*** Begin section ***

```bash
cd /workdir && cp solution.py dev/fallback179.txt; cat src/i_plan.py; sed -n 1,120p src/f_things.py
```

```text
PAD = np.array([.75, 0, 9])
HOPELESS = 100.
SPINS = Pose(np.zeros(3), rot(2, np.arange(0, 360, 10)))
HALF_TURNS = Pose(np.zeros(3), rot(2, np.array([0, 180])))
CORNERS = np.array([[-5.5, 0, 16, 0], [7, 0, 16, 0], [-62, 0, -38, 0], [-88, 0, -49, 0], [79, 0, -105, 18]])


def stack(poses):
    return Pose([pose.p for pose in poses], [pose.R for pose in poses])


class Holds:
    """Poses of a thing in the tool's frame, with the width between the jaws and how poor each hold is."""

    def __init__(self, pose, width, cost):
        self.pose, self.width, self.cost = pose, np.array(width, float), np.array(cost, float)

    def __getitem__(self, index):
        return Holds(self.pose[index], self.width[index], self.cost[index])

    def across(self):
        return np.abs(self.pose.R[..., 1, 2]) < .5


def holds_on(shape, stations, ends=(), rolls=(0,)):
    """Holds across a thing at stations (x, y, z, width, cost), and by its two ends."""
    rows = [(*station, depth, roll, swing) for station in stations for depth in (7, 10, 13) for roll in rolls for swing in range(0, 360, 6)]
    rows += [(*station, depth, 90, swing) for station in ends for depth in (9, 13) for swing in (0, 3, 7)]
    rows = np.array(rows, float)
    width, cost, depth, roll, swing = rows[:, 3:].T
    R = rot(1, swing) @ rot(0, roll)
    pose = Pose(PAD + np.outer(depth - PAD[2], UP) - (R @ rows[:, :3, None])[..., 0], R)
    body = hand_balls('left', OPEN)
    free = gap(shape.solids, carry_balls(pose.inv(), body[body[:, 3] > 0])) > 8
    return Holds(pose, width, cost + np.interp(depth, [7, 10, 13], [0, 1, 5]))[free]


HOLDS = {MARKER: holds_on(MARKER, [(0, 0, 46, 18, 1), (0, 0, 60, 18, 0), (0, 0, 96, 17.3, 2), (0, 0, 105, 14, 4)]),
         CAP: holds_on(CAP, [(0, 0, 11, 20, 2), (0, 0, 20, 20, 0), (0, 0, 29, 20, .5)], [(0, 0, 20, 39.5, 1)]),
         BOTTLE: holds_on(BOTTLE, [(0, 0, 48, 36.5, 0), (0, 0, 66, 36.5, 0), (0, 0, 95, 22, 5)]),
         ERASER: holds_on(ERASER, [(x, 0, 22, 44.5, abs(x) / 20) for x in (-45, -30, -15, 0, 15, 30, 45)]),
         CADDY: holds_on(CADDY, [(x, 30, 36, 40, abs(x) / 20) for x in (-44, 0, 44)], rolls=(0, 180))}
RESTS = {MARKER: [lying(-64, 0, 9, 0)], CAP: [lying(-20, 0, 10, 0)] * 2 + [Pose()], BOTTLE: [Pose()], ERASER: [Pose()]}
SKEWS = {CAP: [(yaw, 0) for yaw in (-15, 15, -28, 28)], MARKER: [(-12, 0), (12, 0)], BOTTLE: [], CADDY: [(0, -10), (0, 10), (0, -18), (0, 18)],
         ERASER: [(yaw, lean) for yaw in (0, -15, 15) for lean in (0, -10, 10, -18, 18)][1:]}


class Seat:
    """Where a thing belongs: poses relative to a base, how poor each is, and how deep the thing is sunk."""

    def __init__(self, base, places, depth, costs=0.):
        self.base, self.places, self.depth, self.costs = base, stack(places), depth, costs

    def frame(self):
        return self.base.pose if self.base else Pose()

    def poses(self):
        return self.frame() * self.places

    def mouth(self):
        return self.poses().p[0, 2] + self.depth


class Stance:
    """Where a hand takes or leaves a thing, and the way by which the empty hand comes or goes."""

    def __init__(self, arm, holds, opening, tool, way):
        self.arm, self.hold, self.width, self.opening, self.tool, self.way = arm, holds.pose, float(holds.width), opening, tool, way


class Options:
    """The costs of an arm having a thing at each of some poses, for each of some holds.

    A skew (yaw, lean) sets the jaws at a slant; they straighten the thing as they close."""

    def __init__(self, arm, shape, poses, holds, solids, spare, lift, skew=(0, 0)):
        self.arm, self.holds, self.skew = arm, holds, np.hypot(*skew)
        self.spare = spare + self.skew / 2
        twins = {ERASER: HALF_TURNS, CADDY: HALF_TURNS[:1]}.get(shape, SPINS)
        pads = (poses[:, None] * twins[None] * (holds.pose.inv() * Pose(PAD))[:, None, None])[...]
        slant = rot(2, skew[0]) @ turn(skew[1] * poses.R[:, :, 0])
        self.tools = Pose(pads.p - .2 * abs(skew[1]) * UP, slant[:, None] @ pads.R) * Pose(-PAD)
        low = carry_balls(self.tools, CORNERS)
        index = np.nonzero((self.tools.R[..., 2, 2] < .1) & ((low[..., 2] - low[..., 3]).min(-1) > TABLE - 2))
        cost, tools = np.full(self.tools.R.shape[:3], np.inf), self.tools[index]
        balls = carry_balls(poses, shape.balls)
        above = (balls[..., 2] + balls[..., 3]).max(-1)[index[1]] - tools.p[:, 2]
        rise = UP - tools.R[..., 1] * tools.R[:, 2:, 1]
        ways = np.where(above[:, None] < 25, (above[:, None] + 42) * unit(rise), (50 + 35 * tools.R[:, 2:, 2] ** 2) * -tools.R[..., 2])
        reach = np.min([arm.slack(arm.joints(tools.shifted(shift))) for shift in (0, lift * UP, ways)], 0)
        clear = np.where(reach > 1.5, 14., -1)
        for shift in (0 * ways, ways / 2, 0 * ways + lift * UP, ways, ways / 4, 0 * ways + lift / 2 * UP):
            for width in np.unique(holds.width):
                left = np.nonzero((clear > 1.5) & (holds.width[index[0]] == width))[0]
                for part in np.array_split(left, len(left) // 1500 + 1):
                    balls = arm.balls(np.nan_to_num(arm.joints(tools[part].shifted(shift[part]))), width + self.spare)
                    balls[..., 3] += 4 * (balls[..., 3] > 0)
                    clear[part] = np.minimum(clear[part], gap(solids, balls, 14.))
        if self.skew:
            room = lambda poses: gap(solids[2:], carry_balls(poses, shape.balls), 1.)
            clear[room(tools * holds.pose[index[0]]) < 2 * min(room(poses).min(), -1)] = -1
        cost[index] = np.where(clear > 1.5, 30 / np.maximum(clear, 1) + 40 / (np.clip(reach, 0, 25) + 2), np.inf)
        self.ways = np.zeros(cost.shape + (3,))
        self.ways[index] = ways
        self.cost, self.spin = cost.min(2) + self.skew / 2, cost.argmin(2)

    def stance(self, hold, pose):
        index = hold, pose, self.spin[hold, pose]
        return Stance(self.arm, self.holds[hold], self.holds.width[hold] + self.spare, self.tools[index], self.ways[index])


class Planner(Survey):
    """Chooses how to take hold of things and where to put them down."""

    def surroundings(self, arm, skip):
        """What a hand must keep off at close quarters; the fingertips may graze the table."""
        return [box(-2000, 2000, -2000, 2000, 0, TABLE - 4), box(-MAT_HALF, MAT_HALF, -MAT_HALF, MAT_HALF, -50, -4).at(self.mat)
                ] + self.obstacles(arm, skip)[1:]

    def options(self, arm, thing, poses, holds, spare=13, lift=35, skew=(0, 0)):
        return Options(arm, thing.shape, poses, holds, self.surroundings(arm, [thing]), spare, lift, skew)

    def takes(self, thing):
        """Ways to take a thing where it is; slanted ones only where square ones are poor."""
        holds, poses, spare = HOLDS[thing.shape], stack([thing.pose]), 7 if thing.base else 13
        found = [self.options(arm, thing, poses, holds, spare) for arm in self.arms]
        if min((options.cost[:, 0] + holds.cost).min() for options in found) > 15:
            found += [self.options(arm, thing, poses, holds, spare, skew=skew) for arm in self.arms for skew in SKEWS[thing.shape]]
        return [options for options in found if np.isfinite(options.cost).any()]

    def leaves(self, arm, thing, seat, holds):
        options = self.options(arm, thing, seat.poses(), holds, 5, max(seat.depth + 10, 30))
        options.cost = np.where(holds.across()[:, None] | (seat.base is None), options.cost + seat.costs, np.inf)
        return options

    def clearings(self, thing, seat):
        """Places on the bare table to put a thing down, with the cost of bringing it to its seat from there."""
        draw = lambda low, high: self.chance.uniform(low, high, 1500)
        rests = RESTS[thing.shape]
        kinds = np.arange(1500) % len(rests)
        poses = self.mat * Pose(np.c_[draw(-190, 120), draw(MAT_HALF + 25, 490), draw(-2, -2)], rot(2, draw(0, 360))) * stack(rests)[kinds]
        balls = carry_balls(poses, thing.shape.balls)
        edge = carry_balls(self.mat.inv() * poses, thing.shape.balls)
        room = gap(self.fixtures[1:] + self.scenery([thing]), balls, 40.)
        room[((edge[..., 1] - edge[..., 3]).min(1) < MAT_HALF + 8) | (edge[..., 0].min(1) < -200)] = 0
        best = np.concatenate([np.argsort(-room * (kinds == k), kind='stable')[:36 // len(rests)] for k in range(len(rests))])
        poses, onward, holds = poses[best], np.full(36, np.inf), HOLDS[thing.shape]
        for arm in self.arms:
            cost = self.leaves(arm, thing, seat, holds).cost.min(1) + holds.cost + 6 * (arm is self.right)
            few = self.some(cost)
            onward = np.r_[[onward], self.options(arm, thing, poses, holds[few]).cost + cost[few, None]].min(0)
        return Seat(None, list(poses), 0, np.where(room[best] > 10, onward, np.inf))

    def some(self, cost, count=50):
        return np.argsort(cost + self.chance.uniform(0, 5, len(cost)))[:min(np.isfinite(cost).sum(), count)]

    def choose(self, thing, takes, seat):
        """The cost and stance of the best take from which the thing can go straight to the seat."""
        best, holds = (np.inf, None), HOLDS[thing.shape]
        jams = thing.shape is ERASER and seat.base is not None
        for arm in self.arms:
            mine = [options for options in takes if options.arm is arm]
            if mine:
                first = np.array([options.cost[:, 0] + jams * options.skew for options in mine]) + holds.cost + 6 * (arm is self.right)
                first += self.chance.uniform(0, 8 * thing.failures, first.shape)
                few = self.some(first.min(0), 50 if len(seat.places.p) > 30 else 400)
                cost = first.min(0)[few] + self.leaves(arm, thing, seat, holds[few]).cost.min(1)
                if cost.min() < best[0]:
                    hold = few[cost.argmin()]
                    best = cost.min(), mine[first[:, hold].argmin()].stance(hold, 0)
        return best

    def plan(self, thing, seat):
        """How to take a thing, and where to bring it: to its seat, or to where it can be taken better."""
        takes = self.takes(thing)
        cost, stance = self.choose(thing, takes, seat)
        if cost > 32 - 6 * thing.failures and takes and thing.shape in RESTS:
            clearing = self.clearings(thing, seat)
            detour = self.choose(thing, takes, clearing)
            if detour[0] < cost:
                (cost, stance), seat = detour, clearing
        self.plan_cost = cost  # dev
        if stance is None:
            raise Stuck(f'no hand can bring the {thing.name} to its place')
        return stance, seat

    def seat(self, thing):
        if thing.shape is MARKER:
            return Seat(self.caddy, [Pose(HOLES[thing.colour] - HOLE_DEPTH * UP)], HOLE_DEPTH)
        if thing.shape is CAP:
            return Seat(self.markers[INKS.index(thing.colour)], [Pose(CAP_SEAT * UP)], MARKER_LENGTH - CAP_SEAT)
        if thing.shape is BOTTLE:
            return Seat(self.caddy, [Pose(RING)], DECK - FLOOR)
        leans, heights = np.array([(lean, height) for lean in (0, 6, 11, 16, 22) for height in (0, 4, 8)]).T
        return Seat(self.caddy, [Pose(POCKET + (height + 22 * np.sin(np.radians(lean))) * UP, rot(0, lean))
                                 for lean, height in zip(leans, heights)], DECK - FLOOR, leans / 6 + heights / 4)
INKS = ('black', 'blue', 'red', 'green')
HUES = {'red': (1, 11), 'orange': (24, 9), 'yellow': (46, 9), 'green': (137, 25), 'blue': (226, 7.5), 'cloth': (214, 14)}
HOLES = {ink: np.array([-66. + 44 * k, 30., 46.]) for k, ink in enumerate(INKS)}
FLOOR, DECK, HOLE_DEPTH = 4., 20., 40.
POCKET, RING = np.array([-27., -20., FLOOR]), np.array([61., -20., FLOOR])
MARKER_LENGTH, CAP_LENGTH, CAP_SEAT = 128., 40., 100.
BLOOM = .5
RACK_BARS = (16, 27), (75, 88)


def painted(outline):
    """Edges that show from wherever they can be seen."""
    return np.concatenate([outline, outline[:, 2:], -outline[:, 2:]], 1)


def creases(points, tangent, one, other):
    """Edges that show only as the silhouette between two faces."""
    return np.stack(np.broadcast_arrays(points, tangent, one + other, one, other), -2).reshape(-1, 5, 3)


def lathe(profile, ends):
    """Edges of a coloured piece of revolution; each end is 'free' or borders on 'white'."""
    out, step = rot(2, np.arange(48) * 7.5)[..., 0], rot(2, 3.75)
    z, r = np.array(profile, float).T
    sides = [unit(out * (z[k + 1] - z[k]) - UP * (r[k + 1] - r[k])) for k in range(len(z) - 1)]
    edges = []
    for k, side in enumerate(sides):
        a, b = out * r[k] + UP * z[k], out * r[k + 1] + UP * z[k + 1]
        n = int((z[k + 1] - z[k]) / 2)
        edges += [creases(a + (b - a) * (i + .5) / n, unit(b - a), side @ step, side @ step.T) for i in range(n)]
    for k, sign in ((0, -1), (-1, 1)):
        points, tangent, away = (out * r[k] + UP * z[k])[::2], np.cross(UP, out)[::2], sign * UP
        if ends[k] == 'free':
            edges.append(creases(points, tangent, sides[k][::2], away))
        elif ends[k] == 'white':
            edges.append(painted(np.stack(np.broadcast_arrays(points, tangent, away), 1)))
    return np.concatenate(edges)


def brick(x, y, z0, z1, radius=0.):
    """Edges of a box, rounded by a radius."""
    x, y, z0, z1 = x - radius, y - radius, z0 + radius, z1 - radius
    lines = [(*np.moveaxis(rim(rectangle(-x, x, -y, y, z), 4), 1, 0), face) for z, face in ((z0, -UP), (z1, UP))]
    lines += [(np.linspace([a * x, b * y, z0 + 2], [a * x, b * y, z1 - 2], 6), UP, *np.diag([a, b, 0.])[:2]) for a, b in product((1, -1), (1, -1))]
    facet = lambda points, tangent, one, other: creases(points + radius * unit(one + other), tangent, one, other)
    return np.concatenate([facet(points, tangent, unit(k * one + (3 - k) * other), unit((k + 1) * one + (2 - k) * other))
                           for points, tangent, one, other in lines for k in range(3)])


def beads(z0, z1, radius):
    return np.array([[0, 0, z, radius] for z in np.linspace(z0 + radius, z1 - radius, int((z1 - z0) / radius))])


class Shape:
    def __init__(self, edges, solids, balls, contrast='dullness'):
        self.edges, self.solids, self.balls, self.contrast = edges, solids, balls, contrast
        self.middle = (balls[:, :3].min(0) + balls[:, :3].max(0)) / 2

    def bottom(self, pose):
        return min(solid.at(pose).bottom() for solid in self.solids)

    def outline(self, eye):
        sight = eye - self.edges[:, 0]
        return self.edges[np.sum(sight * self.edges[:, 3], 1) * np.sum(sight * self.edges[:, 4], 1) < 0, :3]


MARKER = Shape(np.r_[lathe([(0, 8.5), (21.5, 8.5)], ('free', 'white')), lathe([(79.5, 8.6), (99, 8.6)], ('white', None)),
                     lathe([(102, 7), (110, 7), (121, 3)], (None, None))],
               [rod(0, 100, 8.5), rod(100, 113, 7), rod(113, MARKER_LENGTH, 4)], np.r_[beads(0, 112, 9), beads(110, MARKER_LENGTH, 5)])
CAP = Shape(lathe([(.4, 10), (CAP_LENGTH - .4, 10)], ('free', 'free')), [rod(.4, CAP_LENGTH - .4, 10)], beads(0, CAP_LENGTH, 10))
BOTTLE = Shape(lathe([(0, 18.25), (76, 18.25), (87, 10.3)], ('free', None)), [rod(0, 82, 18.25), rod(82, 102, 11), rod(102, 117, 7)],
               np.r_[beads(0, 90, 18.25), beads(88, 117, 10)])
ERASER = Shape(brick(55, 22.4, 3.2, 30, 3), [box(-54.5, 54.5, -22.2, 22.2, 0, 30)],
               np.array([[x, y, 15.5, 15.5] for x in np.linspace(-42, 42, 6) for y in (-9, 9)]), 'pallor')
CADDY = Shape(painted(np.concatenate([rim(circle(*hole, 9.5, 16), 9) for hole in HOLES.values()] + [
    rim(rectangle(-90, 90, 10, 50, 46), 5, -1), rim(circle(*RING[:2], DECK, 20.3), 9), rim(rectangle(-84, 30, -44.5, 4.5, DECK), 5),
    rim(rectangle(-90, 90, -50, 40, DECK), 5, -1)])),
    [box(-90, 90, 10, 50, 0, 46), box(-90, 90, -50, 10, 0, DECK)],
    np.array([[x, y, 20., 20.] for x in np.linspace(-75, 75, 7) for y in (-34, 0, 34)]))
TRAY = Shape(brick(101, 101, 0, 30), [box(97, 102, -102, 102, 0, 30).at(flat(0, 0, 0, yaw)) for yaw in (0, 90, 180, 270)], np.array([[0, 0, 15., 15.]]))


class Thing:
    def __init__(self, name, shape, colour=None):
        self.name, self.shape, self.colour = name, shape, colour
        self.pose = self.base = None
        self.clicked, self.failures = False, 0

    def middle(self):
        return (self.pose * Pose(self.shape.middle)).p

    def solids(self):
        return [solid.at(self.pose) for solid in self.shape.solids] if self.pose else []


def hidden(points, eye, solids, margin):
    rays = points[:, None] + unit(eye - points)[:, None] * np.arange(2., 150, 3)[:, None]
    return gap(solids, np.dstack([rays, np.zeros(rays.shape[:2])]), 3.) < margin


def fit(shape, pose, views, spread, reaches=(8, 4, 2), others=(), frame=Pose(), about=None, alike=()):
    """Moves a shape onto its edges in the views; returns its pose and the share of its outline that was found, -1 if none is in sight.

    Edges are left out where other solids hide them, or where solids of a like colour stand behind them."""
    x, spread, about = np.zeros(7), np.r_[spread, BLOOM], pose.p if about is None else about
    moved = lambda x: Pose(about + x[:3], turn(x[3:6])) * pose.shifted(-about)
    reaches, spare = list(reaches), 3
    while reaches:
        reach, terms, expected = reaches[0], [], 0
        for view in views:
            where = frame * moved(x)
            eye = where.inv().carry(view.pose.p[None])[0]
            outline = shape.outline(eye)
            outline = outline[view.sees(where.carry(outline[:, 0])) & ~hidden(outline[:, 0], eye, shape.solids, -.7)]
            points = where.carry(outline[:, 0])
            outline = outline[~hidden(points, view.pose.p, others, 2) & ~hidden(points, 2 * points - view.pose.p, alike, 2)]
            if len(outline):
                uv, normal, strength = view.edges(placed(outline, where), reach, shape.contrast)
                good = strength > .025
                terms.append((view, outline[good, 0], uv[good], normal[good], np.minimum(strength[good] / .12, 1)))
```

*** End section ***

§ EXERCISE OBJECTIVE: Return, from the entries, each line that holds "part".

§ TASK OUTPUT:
                for part in np.array_split(left, len(left) // 1500 + 1):
                    balls = arm.balls(np.nan_to_num(arm.joints(tools[part].shifted(shift[part]))), width + self.spare)
                    clear[part] = np.minimum(clear[part], gap(solids, balls, 14.))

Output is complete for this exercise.